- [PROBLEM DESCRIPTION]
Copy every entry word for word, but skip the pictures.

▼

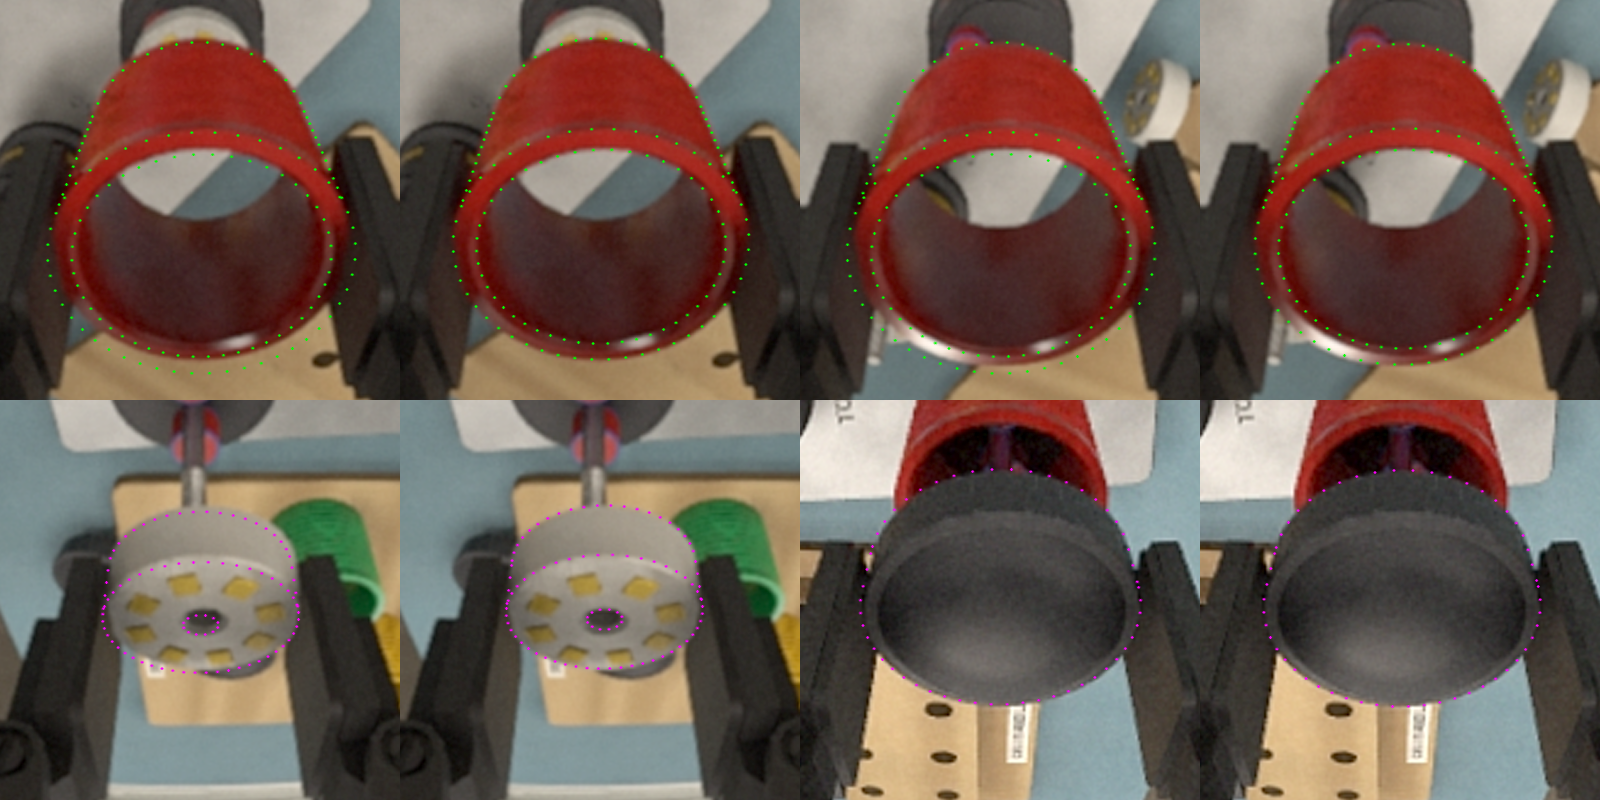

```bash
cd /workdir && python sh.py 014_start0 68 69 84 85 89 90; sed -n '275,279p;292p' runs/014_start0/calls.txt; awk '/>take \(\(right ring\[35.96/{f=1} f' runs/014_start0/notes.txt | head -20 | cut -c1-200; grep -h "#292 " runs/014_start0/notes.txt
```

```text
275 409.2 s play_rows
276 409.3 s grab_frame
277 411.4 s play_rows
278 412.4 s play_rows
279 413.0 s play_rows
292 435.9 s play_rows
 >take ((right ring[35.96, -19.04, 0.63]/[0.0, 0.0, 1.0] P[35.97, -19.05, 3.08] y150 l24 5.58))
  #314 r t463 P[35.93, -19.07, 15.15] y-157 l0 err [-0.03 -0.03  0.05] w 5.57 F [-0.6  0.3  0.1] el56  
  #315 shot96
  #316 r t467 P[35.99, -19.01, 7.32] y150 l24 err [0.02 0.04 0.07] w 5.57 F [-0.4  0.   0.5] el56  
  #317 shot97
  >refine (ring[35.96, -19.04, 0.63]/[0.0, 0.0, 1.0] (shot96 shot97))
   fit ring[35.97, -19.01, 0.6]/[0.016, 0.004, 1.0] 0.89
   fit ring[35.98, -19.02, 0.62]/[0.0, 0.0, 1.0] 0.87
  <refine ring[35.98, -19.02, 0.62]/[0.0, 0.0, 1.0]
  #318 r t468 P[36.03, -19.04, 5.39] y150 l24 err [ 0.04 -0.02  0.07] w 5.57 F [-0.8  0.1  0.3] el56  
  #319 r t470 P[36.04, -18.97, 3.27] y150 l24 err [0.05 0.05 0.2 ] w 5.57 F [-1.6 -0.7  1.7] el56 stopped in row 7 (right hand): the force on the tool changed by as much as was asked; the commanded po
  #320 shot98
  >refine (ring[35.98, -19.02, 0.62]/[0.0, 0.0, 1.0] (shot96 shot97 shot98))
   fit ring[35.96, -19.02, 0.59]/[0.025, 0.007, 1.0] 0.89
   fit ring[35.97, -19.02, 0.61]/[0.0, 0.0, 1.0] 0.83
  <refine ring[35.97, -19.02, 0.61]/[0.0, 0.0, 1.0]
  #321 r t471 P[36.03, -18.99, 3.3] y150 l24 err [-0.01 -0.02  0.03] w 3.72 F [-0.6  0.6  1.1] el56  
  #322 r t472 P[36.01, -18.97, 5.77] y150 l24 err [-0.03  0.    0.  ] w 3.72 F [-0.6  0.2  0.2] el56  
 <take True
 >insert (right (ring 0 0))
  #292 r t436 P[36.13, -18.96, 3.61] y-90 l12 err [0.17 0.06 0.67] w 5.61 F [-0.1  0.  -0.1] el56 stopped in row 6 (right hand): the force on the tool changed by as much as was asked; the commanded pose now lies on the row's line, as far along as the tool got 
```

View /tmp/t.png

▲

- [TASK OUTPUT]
```bash
cd /workdir && python sh.py 014_start0 68 69 84 85 89 90; sed -n '275,279p;292p' runs/014_start0/calls.txt; awk '/>take \(\(right ring\[35.96/{f=1} f' runs/014_start0/notes.txt | head -20 | cut -c1-200; grep -h "#292 " runs/014_start0/notes.txt
```

```text
275 409.2 s play_rows
276 409.3 s grab_frame
277 411.4 s play_rows
278 412.4 s play_rows
279 413.0 s play_rows
292 435.9 s play_rows
 >take ((right ring[35.96, -19.04, 0.63]/[0.0, 0.0, 1.0] P[35.97, -19.05, 3.08] y150 l24 5.58))
  #314 r t463 P[35.93, -19.07, 15.15] y-157 l0 err [-0.03 -0.03  0.05] w 5.57 F [-0.6  0.3  0.1] el56  
  #315 shot96
  #316 r t467 P[35.99, -19.01, 7.32] y150 l24 err [0.02 0.04 0.07] w 5.57 F [-0.4  0.   0.5] el56  
  #317 shot97
  >refine (ring[35.96, -19.04, 0.63]/[0.0, 0.0, 1.0] (shot96 shot97))
   fit ring[35.97, -19.01, 0.6]/[0.016, 0.004, 1.0] 0.89
   fit ring[35.98, -19.02, 0.62]/[0.0, 0.0, 1.0] 0.87
  <refine ring[35.98, -19.02, 0.62]/[0.0, 0.0, 1.0]
  #318 r t468 P[36.03, -19.04, 5.39] y150 l24 err [ 0.04 -0.02  0.07] w 5.57 F [-0.8  0.1  0.3] el56  
  #319 r t470 P[36.04, -18.97, 3.27] y150 l24 err [0.05 0.05 0.2 ] w 5.57 F [-1.6 -0.7  1.7] el56 stopped in row 7 (right hand): the force on the tool changed by as much as was asked; the commanded po
  #320 shot98
  >refine (ring[35.98, -19.02, 0.62]/[0.0, 0.0, 1.0] (shot96 shot97 shot98))
   fit ring[35.96, -19.02, 0.59]/[0.025, 0.007, 1.0] 0.89
   fit ring[35.97, -19.02, 0.61]/[0.0, 0.0, 1.0] 0.83
  <refine ring[35.97, -19.02, 0.61]/[0.0, 0.0, 1.0]
  #321 r t471 P[36.03, -18.99, 3.3] y150 l24 err [-0.01 -0.02  0.03] w 3.72 F [-0.6  0.6  1.1] el56  
  #322 r t472 P[36.01, -18.97, 5.77] y150 l24 err [-0.03  0.    0.  ] w 3.72 F [-0.6  0.2  0.2] el56  
 <take True
 >insert (right (ring 0 0))
  #292 r t436 P[36.13, -18.96, 3.61] y-90 l12 err [0.17 0.06 0.67] w 5.61 F [-0.1  0.  -0.1] el56 stopped in row 6 (right hand): the force on the tool changed by as much as was asked; the commanded pose now lies on the row's line, as far along as the tool got 
```

View /tmp/t.png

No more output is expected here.